Good Luck and bring us back a tiger!

[Reply ]

    Good Luck!
    Posted on: 2009-02-03 13:06:15   By: VogelGreif
      Edited By: rich1608
    On: 2009-02-03 14:45:54
    Best of British luck Chris & let's hope you can finally prove the thylacine is alive & well somewhere out there in Tasmania!

    Richard

    [Reply ]

Thank you
Posted on: 2009-02-08 22:34:55   By: admin
 
Thank you for your well wishes. The most intensive part is now complete - cameras have been deployed and will be in operation for a number of months before we recover them.

Chris.

[Reply ]

    No Subject
    Posted on: 2009-02-21 04:33:16   By: Gecko
     
    Good luck with the cams.
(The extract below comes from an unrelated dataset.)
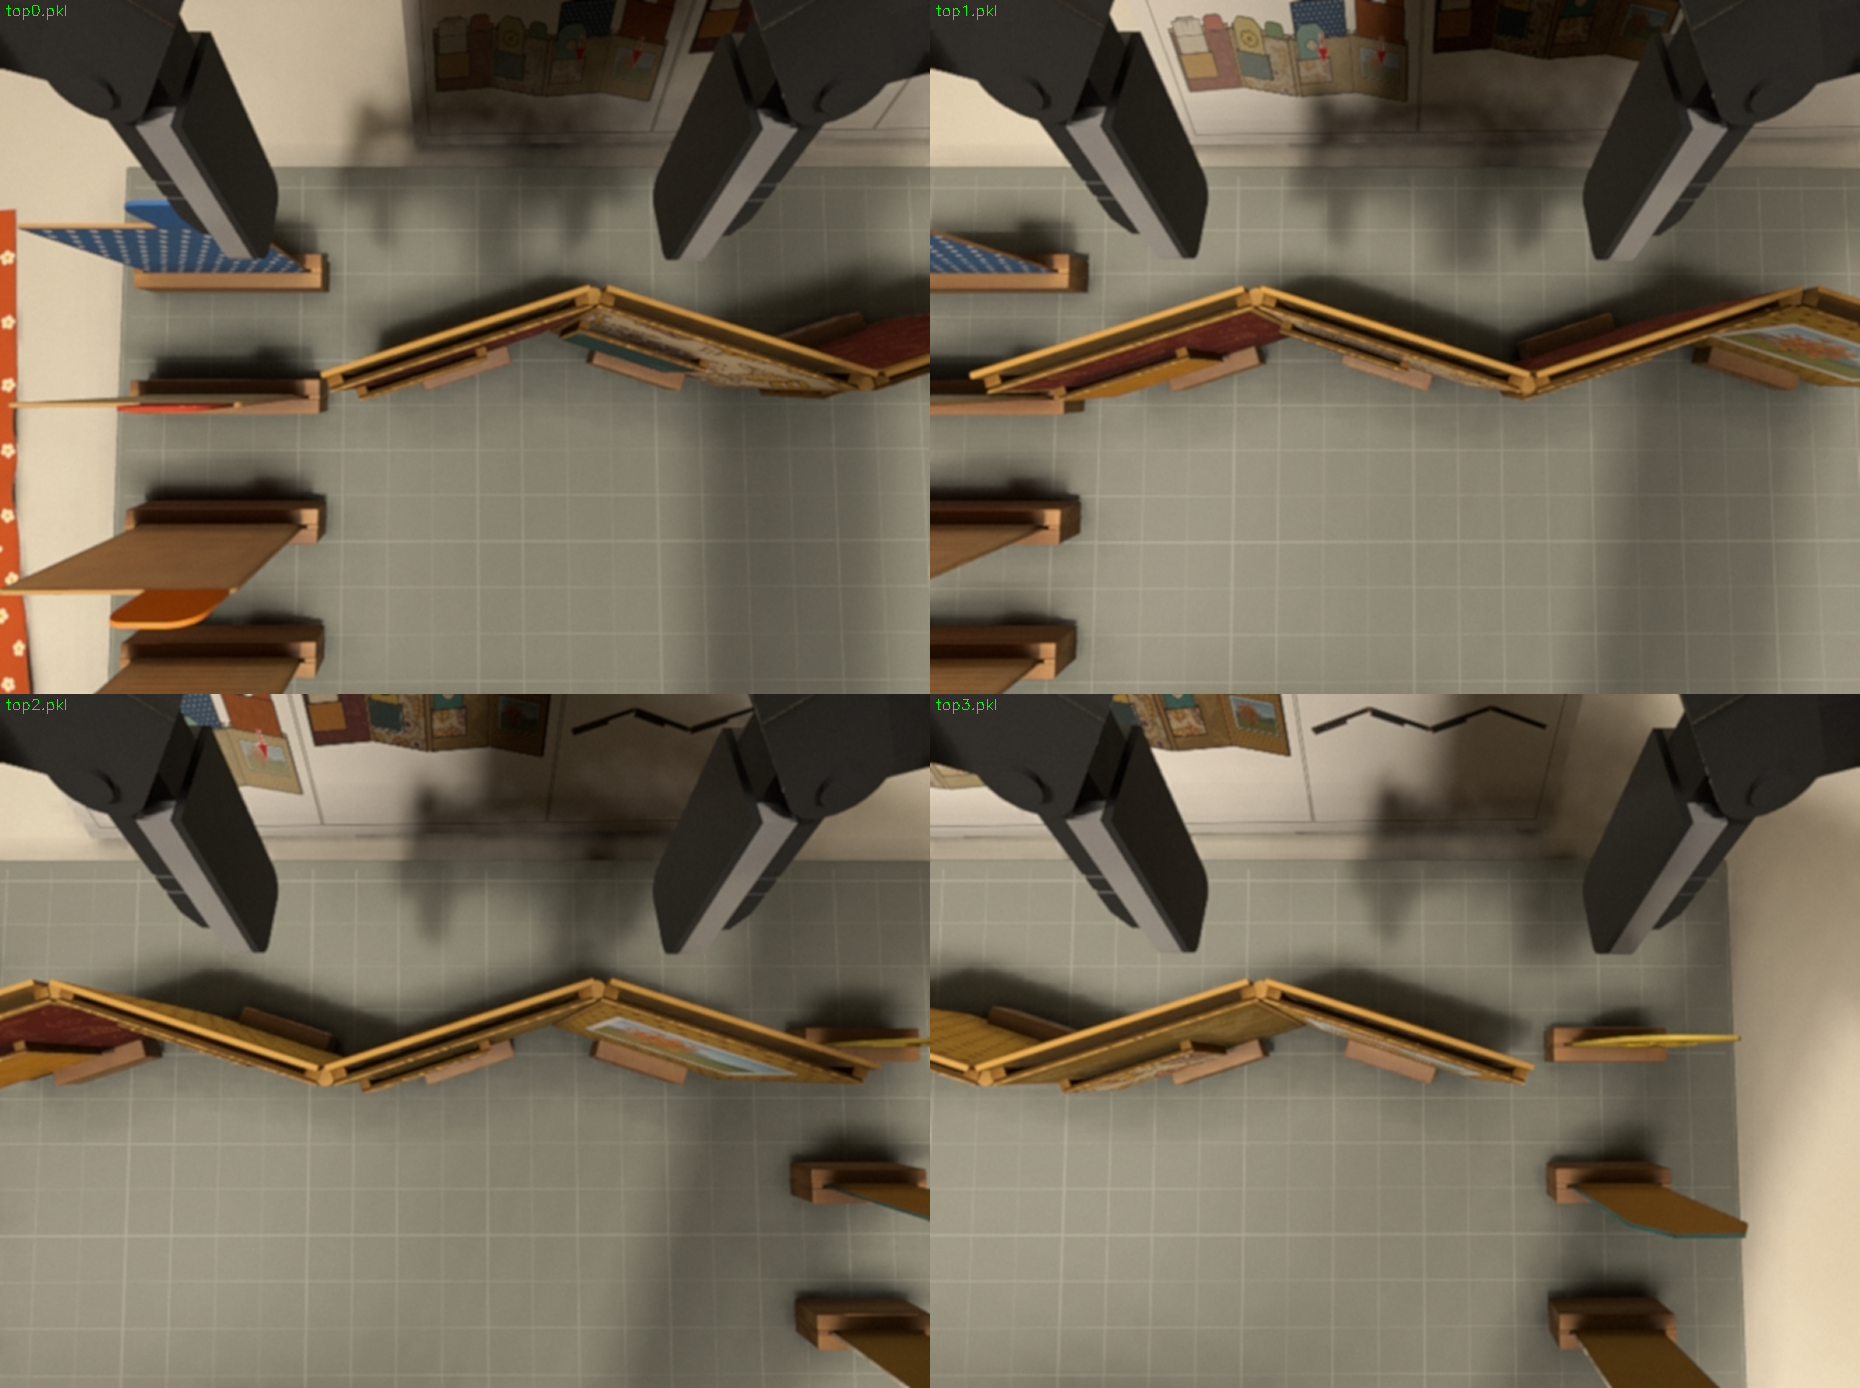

Sounds like a bit of fun really.

    [Reply ]

    Re: Thank you
    Posted on: 2009-02-22 18:54:48   By: Anonymous
     
    Hi: This is fascinating!! Any news? I am writing to you from Pennsylvania, USA. It is my dream to travel to Tasmania and be able to see a real, live Thylacine. Good luck-I really feel they are out there!

    [Reply ]

Please, let them be!
Posted on: 2009-04-22 17:16:54   By: jbdean
 
Once news gets back that this fantastic animal has been re-discovered people will flood the area, trap them, kill them, destroy their habitat and more. Let them alone. Whenever man encroaches on the wild animals, no matter how good his intentions, the animals always suffer and thus we, who love the animals suffer too.